Sejarah mengenai Serangan Umum 1 Maret 1949 ini ternyata tidak luput dari intervensi Soeharto semasa ia menjabat sebagai Presiden. Setidaknya ada dua film dari serangan ini yang dibuat di masa Orde Baru dengan tujuan memperkuat image Soeharto di hadapan masyarakatnya. Film pertama adalah Janur Kuning (1979) yang disutradarai oleh Alam Rengga Surawidjaja. Dalam film tersebut, Soeharto digambarkan sebagai tokoh sentral Serangan Umum 1 Maret 1949. Bahkan, pejabat-pejabat yang notabene jabatannya lebih tinggi diperkecil perannya dalam film ini. Jenderal Soedirman dan Sri Sultan Hamengkubuwono IX adalah dua nama yang seharusnya memiliki peran lebih besar daripada Soeharto. Namun, dalam film tersebut, Soeharto digambarkan sebagai pahlawan yang begitu berjasa dalam menyelamatkan negeri ini dari serangan Belanda, lebih dari dua nama di atas.

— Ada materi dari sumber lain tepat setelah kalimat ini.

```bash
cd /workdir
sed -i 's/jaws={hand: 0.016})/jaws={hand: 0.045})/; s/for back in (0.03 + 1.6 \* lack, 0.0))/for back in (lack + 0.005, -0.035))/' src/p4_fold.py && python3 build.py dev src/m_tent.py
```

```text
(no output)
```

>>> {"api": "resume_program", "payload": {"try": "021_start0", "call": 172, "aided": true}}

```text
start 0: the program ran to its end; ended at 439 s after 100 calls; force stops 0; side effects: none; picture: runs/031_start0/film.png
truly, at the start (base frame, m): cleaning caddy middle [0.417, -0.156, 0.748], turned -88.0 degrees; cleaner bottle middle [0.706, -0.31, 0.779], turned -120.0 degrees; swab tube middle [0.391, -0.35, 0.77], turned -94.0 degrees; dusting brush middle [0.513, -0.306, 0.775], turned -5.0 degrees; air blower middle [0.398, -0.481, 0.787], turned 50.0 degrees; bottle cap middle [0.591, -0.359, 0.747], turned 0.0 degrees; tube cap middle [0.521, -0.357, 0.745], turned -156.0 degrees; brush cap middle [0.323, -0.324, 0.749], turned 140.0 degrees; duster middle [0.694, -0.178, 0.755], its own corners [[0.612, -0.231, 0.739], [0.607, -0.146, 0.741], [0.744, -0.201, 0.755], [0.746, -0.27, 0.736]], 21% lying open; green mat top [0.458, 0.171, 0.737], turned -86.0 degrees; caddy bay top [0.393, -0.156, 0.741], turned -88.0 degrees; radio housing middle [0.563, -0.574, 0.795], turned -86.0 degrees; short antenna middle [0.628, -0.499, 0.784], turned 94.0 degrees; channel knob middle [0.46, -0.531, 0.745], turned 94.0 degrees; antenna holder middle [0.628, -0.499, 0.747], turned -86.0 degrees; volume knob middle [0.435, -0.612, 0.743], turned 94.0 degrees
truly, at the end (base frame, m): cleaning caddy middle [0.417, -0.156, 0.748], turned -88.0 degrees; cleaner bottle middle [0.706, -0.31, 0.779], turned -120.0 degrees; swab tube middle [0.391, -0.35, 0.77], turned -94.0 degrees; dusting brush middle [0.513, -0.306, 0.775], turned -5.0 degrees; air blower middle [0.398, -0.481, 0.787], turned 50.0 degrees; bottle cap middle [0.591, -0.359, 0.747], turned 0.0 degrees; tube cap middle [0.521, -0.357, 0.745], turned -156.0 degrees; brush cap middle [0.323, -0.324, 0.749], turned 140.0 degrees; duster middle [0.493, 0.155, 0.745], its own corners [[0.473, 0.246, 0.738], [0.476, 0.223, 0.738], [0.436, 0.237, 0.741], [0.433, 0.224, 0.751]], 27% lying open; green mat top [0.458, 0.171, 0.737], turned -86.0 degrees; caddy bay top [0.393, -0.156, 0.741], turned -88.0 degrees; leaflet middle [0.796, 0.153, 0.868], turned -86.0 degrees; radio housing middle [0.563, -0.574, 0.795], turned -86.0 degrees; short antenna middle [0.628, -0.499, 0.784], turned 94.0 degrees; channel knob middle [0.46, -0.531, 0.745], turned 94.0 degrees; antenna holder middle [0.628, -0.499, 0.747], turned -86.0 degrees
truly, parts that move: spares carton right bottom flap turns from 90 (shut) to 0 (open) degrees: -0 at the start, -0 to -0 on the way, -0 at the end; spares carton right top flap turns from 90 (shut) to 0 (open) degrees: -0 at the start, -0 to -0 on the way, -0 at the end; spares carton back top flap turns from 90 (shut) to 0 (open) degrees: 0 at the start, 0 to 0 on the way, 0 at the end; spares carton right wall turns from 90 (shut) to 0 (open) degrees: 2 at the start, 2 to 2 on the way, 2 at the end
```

Selain Janur Kuning, film propaganda serupa kembali dirilis. Kali ini, film propaganda tersebut berjudul Serangan Fajar (1981). Kedua film ini dibuat dengan tujuan mengoreksi film Enam Djam di Jogja (1951) karya Usmar Ismail yang dinilai menggambarkan Soeharto dengan cara yang biasa-biasa saja.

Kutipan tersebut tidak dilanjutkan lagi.